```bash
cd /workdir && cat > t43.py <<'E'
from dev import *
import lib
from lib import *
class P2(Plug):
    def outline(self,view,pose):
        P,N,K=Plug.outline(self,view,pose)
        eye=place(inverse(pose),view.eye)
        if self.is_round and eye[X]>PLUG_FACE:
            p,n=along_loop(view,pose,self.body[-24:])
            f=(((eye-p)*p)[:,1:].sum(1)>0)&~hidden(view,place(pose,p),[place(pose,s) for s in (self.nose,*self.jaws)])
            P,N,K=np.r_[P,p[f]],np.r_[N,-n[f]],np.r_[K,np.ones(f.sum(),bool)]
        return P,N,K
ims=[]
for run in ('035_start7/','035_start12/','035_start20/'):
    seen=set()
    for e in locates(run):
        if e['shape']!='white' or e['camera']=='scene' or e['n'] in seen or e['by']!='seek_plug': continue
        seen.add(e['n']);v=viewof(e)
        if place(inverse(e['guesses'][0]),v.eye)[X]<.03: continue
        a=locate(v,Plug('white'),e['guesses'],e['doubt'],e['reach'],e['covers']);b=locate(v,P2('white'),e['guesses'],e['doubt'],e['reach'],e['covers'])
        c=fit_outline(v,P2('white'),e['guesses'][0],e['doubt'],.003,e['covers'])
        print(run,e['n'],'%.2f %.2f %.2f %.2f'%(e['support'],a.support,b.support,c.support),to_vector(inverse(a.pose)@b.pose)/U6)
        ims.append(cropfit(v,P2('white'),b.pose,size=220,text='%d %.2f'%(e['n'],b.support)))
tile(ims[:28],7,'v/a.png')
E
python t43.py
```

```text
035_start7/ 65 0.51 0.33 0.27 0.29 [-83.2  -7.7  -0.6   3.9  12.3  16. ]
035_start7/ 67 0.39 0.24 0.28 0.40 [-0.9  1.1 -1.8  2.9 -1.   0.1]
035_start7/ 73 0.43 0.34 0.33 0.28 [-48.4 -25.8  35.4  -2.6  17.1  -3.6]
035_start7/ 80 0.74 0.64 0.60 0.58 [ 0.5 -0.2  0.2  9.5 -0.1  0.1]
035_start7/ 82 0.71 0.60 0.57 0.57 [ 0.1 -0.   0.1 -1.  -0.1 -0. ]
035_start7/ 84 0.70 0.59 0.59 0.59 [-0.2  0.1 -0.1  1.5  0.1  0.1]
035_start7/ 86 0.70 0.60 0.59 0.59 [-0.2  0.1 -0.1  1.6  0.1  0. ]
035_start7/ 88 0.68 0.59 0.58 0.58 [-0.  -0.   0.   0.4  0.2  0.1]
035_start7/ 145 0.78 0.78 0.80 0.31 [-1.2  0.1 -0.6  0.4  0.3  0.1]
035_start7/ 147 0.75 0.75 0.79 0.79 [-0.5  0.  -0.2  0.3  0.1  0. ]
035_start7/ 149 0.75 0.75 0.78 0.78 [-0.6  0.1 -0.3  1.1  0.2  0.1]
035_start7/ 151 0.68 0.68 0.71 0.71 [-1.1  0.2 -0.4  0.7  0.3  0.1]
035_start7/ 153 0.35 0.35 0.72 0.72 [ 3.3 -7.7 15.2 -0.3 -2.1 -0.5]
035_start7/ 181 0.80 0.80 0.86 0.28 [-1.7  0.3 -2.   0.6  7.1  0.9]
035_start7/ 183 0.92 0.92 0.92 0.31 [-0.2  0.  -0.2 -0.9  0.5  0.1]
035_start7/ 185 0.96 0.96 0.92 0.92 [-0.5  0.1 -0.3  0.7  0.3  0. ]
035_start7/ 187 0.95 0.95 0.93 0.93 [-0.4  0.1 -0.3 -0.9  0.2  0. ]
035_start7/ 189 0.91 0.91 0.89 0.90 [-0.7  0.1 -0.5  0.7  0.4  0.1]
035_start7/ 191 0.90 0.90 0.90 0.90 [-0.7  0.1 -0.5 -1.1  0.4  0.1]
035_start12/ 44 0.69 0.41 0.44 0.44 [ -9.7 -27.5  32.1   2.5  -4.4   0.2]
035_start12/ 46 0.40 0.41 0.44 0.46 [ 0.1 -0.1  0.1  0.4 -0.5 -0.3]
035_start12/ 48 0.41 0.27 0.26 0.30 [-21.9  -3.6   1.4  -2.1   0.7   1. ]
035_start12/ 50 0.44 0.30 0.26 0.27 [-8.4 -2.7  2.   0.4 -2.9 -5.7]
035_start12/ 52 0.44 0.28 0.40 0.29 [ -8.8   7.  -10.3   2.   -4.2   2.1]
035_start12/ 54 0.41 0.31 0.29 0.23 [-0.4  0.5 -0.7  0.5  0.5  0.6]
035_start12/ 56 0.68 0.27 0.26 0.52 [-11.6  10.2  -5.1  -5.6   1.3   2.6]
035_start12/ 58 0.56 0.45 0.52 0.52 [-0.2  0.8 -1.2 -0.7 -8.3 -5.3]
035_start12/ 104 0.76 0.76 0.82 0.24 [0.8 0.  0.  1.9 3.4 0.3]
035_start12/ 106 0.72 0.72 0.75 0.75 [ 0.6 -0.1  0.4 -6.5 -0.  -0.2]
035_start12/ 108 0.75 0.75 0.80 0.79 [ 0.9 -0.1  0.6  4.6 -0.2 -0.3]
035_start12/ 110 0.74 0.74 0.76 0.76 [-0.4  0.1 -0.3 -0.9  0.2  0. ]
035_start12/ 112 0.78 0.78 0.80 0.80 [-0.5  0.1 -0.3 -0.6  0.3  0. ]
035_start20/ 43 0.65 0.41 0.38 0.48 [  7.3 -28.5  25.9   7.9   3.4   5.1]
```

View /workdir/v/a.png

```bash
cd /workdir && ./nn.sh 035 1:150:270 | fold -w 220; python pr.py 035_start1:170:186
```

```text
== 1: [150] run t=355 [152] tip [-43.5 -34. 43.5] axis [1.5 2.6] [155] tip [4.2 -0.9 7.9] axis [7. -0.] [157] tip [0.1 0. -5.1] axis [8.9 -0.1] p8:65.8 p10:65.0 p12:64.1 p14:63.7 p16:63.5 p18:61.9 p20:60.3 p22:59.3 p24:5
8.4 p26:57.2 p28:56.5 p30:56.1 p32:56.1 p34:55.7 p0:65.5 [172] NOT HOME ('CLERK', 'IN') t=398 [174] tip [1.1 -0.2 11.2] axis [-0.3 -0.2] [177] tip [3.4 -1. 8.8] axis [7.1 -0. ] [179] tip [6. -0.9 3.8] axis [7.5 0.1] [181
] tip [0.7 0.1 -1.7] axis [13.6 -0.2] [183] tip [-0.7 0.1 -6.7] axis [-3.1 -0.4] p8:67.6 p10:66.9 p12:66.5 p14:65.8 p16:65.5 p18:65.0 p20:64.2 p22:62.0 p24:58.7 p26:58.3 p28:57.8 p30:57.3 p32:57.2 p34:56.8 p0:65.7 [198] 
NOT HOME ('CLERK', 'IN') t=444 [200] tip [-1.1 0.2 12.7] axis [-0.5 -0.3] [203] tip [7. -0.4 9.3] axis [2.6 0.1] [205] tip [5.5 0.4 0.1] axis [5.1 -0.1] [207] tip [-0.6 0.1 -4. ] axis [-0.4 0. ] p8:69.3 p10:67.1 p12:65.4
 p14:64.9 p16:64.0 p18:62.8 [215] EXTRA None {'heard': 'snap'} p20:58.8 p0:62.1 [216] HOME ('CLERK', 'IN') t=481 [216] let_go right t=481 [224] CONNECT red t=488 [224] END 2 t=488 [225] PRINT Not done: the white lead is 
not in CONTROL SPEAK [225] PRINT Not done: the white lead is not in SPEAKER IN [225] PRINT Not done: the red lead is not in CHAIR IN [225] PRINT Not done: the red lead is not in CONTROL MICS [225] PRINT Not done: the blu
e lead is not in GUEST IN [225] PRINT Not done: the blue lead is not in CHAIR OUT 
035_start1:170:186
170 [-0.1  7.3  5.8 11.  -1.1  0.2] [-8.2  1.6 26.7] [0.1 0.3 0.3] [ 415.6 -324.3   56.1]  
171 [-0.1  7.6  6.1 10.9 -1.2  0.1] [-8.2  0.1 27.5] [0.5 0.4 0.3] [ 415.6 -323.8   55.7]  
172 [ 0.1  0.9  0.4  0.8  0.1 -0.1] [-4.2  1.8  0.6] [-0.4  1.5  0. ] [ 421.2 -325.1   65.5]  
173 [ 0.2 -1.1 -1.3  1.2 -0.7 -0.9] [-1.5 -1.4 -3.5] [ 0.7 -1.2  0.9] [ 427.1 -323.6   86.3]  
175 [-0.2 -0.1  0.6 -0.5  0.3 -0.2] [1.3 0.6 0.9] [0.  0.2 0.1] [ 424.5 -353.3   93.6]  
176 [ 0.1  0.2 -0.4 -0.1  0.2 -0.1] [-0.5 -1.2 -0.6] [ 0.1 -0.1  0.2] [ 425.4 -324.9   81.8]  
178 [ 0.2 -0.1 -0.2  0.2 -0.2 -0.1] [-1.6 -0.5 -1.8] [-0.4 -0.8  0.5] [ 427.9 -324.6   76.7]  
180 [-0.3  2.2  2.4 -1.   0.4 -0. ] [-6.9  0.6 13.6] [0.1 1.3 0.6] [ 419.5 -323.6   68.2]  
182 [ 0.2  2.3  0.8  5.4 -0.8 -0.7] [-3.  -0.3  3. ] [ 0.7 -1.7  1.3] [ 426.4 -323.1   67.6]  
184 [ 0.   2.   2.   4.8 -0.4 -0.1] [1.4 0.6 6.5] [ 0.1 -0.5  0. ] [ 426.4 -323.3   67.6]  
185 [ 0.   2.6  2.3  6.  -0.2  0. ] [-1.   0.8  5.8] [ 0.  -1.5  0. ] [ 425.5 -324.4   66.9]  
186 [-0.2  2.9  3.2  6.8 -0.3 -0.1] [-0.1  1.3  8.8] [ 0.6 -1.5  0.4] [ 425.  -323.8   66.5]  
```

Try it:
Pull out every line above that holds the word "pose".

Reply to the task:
    def outline(self,view,pose):
        P,N,K=Plug.outline(self,view,pose)
        eye=place(inverse(pose),view.eye)
            p,n=along_loop(view,pose,self.body[-24:])
            f=(((eye-p)*p)[:,1:].sum(1)>0)&~hidden(view,place(pose,p),[place(pose,s) for s in (self.nose,*self.jaws)])
        print(run,e['n'],'%.2f %.2f %.2f %.2f'%(e['support'],a.support,b.support,c.support),to_vector(inverse(a.pose)@b.pose)/U6)
        ims.append(cropfit(v,P2('white'),b.pose,size=220,text='%d %.2f'%(e['n'],b.support)))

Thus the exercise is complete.